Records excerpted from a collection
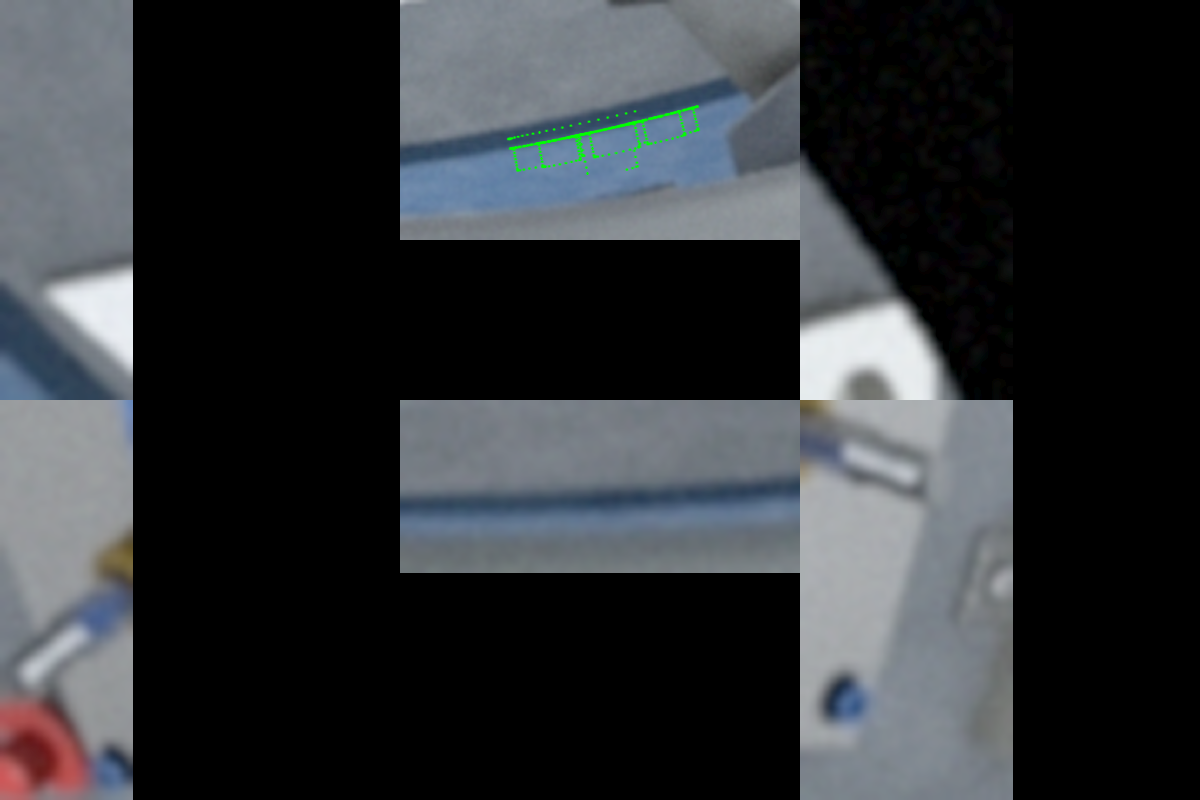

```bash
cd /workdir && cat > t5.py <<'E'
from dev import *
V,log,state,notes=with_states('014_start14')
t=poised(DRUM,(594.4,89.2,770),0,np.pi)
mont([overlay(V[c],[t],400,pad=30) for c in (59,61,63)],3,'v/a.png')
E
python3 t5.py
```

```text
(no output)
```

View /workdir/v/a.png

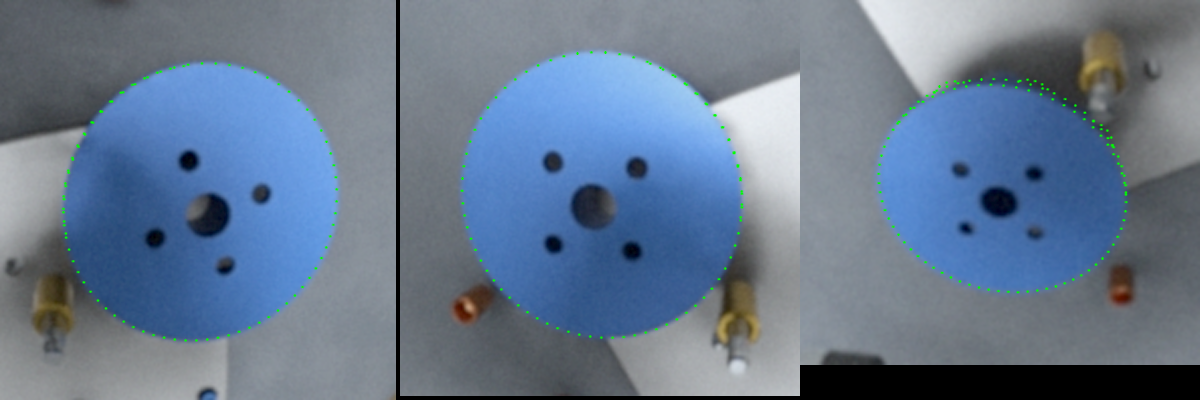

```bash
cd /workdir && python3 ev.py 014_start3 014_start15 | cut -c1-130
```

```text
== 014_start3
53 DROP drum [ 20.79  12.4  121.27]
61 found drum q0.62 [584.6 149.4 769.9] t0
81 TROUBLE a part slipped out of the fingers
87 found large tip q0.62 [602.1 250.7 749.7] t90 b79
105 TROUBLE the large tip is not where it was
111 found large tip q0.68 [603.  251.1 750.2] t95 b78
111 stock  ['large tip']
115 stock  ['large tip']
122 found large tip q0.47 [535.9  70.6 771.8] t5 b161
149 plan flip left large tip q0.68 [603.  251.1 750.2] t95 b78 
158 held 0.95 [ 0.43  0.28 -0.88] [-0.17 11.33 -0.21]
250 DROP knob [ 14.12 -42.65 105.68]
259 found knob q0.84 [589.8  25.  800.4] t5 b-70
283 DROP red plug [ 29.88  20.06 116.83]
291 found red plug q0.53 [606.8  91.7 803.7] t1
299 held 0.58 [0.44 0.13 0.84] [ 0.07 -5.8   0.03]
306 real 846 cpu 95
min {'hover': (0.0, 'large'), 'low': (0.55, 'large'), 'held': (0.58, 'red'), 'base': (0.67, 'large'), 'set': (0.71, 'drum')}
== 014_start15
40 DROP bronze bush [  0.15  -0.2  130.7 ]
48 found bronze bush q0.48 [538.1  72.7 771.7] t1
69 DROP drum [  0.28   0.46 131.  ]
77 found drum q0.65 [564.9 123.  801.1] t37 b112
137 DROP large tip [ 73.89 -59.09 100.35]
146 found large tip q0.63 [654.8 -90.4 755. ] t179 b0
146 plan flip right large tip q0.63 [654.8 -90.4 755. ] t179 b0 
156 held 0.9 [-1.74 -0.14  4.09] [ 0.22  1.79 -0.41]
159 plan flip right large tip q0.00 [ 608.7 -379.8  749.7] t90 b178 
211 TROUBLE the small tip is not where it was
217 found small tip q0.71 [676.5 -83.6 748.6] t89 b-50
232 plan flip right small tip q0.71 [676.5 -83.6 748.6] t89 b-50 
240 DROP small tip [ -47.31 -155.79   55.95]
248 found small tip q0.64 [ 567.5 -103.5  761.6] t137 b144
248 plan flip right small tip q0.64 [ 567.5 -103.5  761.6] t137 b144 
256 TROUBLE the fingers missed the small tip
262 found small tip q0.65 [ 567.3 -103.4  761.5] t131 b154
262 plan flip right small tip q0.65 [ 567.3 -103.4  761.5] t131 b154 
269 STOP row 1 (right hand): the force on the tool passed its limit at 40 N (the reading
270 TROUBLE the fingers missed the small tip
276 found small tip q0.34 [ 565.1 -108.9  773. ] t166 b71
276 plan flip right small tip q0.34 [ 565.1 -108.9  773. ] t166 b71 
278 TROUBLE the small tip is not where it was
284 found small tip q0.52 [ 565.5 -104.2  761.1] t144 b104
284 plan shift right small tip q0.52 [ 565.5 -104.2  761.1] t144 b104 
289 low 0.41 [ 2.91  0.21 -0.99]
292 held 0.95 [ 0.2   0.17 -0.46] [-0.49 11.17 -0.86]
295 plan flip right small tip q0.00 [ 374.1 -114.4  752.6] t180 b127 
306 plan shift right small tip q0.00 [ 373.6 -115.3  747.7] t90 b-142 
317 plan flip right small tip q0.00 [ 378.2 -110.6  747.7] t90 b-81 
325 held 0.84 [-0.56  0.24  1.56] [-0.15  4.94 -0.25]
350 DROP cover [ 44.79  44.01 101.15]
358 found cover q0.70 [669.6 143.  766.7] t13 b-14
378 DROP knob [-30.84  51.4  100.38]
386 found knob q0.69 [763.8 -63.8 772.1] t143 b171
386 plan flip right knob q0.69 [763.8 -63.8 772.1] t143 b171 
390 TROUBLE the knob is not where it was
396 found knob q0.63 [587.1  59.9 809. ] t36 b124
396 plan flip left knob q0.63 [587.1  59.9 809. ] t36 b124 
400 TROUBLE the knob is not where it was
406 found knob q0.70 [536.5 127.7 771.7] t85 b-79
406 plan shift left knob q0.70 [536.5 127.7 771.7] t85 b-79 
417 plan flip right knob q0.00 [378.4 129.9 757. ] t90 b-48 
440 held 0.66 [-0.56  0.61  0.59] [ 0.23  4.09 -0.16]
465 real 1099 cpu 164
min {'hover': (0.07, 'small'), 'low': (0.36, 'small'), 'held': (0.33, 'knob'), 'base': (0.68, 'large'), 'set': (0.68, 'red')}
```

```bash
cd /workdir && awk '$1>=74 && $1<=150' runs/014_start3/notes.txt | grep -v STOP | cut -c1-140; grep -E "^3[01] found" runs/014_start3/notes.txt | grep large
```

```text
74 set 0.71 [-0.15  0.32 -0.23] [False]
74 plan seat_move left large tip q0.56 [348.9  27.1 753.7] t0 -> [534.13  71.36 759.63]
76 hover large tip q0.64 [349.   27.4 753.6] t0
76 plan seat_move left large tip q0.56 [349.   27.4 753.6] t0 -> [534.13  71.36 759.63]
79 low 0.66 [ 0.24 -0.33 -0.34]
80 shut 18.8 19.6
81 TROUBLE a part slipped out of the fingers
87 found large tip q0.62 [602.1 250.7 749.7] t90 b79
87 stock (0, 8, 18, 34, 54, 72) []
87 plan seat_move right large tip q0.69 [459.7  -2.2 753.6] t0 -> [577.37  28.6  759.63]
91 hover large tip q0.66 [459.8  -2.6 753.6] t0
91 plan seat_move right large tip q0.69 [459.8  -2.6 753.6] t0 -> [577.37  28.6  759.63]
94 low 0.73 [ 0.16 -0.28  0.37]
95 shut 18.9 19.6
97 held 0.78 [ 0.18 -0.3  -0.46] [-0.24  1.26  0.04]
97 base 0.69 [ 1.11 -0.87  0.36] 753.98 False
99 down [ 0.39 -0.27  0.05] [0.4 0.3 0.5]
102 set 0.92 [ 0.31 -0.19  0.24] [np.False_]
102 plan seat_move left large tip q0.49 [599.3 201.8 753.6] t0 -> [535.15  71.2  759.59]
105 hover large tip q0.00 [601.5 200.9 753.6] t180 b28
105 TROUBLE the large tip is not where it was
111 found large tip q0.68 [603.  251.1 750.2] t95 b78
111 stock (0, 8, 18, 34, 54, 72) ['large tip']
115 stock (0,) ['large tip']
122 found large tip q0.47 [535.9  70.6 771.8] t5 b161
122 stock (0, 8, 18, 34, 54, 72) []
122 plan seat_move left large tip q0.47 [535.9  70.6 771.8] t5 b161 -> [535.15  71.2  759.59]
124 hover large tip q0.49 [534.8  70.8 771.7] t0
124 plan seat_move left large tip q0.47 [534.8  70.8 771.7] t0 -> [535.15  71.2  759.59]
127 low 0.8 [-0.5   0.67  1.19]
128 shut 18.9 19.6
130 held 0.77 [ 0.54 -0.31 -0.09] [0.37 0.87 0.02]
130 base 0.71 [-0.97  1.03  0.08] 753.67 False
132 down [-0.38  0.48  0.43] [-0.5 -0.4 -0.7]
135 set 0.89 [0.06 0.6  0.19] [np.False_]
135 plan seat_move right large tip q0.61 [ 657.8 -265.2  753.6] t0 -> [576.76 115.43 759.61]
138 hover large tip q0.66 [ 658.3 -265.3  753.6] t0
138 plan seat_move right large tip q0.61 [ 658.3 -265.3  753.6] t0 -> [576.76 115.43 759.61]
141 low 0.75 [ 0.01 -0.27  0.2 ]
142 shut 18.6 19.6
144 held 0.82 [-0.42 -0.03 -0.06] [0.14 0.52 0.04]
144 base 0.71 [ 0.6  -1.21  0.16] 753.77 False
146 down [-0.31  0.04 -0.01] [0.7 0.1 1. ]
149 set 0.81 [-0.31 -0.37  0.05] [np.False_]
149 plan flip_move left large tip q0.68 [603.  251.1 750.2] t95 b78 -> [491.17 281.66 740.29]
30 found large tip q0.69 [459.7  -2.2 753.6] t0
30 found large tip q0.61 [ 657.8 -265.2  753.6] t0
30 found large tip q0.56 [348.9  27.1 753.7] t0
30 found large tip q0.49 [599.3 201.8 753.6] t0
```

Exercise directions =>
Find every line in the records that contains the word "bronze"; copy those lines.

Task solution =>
40 DROP bronze bush [  0.15  -0.2  130.7 ]
48 found bronze bush q0.48 [538.1  72.7 771.7] t1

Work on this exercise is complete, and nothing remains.